Endothelial function and blood pressure of bone marrow chimeras in chronic Ang II-dependent hypertension. Acetylcholine induced relaxation in carotid arteries from WT (CD45.1) to SOCS3^+/+ (A), SOCS3^+/− to SOCS3^+/− (B), SOCS3^+/− to WT (CD45.1) (C), and WT (CD45.1) to SOCS3^+/− (D) bone marrow chimeras systemically treated with vehicle or Ang II (1.4 mg/kg per day) for 14 days. *P < 0.05 vs. vehicle. E: acetylcholine-induced maximum relaxation in carotid arteries from WT (CD45.1) to SOCS3^+/+, SOCS3^+/− to WT (CD45.1), SOCS3^+/− to SOCS3^+/−, and SOCS3^+/− to WT (CD45.1) bone marrow chimeras treated systemically with vehicle or Ang II (1.4 mg/kg per day) for 14 days; n = 6, *P < 0.05 vs. vehicle.
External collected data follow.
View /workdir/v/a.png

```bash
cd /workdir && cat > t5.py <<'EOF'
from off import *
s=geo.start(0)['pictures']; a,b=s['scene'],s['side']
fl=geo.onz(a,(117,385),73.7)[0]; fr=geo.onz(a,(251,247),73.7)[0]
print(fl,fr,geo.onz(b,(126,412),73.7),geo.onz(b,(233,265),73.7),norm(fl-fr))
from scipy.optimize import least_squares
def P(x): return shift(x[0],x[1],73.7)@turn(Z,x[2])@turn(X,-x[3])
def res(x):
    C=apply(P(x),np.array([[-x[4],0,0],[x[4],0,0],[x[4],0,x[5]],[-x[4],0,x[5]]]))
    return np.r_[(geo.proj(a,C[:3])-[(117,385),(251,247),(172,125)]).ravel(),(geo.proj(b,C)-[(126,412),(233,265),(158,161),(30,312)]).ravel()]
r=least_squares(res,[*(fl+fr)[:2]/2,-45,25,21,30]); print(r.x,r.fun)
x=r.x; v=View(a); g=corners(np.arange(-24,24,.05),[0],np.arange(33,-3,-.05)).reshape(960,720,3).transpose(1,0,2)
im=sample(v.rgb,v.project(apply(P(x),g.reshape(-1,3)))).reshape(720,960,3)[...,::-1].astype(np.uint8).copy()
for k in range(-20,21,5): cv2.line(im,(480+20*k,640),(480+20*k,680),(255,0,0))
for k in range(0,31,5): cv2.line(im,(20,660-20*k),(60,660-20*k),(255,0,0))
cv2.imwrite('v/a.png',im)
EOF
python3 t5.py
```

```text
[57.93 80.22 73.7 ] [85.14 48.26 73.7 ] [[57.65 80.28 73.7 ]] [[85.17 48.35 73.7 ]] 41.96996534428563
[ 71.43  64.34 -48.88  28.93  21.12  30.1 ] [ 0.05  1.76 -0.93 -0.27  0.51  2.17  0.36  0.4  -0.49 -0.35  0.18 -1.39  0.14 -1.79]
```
F: blood pressure of WT (CD45.1) to SOCS3^+/−, SOCS3^+/− to WT (CD45.1) bone marrow chimeras was measured on day 14 of Ang II (1.4 mg/kg per day) infusion; n = 6, *P < 0.05 vs. vehicle.

Fig. 11.

Endothelial function in bone marrow chimeras in response to local effects of Ang II. Acetylcholine induced relaxation in carotid arteries from WT (CD45.1) to SOCS3^+/+ (A), SOCS3^+/− to SOCS3^+/− (B), SOCS3^+/− to WT (CD45.1) (C), and WT (CD45.1) to SOCS3^+/− (D) bone marrow chimeras incubated with either vehicle or Ang II; n = 3, *P < 0.05 vs. vehicle.